Государственность и общественное устройство достигли в Федеративной республике в 1960 г. такой степени легитимации и одобрения, какой не было ни разу за предыдущие 150 лет и уже никогда позже. Социал-демократическая партия Германии в Годесбергской программе 1959 г. извлекла из этого выводы и заключила мир с капитализмом, укрощённым «социальной рыночной экономикой». Однако идиллия длилась недолго:

● 1966–1967 гг.: первая немецкая послевоенная рецессия пробудила сомнения в том, можно ли обеспечить непрерывный рост экономики и полную занятость.
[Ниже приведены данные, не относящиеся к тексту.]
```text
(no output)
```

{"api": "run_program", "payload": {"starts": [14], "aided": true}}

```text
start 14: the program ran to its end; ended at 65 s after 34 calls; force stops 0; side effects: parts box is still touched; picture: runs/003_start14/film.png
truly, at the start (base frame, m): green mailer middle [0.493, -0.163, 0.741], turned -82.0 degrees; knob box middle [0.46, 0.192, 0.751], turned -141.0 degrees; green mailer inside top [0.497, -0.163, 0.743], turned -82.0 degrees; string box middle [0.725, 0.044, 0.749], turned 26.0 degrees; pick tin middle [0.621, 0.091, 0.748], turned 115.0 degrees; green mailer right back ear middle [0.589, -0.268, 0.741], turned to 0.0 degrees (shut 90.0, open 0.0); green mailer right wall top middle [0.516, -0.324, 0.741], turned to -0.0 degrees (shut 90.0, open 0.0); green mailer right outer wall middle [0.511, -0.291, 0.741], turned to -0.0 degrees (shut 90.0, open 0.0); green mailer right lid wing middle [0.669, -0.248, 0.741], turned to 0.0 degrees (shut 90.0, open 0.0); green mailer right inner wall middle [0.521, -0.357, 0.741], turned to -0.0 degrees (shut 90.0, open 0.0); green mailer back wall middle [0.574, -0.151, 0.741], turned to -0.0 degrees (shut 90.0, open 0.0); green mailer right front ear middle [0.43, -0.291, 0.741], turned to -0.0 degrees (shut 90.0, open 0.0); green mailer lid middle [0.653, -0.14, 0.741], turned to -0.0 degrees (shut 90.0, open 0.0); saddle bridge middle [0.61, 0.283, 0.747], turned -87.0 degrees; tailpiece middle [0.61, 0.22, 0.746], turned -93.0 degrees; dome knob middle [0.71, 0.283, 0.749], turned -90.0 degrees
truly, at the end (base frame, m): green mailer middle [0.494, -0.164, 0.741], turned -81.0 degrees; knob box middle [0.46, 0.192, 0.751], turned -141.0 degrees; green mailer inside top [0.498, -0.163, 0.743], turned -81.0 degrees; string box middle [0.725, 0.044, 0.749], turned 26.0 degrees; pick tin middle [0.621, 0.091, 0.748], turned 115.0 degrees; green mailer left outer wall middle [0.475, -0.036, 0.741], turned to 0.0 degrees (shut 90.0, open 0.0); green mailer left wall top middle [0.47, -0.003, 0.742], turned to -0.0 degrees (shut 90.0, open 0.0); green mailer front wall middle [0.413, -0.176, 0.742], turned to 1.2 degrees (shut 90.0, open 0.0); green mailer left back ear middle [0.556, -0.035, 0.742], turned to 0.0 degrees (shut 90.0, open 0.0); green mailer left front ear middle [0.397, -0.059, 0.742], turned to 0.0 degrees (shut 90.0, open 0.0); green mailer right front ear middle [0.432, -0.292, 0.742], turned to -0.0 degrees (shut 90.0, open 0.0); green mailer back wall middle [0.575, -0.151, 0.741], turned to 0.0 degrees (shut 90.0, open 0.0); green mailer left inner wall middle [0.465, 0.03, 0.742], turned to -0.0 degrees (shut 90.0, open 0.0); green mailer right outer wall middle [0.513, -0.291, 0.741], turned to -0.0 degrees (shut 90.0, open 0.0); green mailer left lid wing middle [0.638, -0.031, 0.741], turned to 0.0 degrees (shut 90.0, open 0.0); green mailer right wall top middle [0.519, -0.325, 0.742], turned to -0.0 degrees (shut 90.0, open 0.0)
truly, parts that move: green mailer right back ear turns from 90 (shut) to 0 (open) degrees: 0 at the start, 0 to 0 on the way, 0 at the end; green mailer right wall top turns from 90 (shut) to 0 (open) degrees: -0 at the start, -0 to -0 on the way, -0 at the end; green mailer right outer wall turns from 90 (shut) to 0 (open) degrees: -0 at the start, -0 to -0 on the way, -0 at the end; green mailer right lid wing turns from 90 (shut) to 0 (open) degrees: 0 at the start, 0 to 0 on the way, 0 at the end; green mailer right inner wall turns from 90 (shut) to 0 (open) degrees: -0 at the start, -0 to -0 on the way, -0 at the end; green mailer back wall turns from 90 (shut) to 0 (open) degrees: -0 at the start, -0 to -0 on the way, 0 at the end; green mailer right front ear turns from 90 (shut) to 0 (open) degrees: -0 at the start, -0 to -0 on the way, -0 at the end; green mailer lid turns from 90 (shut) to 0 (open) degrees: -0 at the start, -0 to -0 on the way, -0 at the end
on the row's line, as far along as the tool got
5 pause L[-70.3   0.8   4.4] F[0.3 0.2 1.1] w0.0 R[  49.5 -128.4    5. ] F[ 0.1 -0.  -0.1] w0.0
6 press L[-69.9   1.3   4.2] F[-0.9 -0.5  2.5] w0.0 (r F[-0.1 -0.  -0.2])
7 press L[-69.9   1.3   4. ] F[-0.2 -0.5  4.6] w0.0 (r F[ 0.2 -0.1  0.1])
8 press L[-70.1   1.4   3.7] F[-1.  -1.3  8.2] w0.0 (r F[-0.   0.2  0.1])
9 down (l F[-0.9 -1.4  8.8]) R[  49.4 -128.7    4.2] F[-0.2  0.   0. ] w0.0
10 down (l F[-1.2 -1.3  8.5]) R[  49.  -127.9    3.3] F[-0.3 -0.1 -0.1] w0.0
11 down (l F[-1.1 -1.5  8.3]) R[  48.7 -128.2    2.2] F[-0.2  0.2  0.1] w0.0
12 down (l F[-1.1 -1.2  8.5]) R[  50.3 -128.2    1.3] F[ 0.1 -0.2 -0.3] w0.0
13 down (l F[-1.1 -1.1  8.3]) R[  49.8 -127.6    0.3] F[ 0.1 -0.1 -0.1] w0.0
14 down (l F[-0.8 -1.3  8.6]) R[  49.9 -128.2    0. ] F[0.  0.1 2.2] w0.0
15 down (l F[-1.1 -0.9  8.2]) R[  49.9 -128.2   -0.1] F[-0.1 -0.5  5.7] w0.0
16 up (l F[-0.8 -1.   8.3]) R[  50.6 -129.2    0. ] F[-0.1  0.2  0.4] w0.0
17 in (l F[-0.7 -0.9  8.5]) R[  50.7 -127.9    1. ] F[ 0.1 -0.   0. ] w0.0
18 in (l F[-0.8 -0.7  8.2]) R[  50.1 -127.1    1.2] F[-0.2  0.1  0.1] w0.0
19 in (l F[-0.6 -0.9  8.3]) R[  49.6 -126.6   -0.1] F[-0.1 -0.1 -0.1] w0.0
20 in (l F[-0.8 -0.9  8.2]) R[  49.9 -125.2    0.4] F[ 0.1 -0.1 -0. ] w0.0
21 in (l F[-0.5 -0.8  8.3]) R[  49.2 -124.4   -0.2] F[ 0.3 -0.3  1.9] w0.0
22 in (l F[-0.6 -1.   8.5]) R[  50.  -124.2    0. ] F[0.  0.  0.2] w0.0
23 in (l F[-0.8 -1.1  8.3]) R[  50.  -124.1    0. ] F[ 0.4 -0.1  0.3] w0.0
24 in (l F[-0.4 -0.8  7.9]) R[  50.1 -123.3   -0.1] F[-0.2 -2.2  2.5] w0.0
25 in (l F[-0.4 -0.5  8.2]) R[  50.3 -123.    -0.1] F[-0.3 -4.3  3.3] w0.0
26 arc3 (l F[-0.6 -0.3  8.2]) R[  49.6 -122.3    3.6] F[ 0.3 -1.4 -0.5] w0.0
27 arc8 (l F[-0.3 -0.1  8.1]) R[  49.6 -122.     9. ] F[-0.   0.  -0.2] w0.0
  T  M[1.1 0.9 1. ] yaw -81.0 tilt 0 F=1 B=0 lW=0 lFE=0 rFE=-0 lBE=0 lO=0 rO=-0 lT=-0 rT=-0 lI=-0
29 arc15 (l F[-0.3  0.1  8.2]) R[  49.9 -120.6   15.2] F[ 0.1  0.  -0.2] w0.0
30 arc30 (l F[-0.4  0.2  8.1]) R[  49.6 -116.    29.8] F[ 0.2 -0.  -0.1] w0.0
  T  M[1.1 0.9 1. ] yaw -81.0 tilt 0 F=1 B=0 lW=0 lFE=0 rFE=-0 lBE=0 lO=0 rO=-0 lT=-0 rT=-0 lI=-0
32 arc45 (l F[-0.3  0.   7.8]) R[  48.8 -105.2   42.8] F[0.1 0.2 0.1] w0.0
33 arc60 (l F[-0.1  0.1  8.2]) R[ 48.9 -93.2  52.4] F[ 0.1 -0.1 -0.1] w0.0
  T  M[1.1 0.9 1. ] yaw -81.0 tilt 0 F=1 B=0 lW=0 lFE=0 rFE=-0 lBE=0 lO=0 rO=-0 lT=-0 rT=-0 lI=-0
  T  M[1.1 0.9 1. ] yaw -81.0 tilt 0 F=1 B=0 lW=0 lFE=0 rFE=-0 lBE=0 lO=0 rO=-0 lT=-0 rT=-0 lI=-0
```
Эти сомнения, однако, были вновь рассеяны благодаря великолепному приросту с 1968 по 1971 г.;

● 1968 г.: часть послевоенного поколения начала протестовать против общественной модели, но существенная основа легитимности общества и его главное целеполагание, состоящее в повышении производства товаров, вроде бы устояли;

● 1972 г.: первый отчёт Римского клуба под заголовком «Границы роста» указал на конечность ресурсов планеты. Это стало спусковым механизмом движения за сохранение окружающей среды. От этого отчёта начинается прямой путь к сегодняшним дискуссиям о климатической катастрофе;

● 1973 г.: первый нефтяной кризис вызвал вторую большую послевоенную рецессию в Германии. Состояние полной занятости 1960-х гг. стало с тех пор недостижимым;

● 1979 г.: после переворота в Иране последовал второй нефтяной кризис, который привёл к третьей послевоенной рецессии и краху социально-либеральной коалиции Гельмута Шмидта;

● 1980-е гг.: удалось стабилизировать мировую экономику; изменившаяся во всём мире денежная политика на долгое время привела инфляцию к терпимым показателям. Немецкая экономика снова начала расти, хотя и существенно медленнее, чем в 1960-е и 1970-е гг. Безработица сокращалась, но оставалась выше, чем раньше;

● с 1989 по 1991 г.: крушение Восточного блока и распад Советского Союза радикально изменили политическую и экономическую карту мира. Переход к рыночной экономике в бывшем Восточном блоке и прежде всего переход к рыночной экономике в Китае и Юго-Восточной Азии запустили сильное и всё ещё длящееся изменение распределения веса в мировой экономике. Это заставило так сильно усомниться в немецком обещании «социальной рыночной экономики», как никогда прежде. Удастся ли сохранить это обещание – большой вопрос.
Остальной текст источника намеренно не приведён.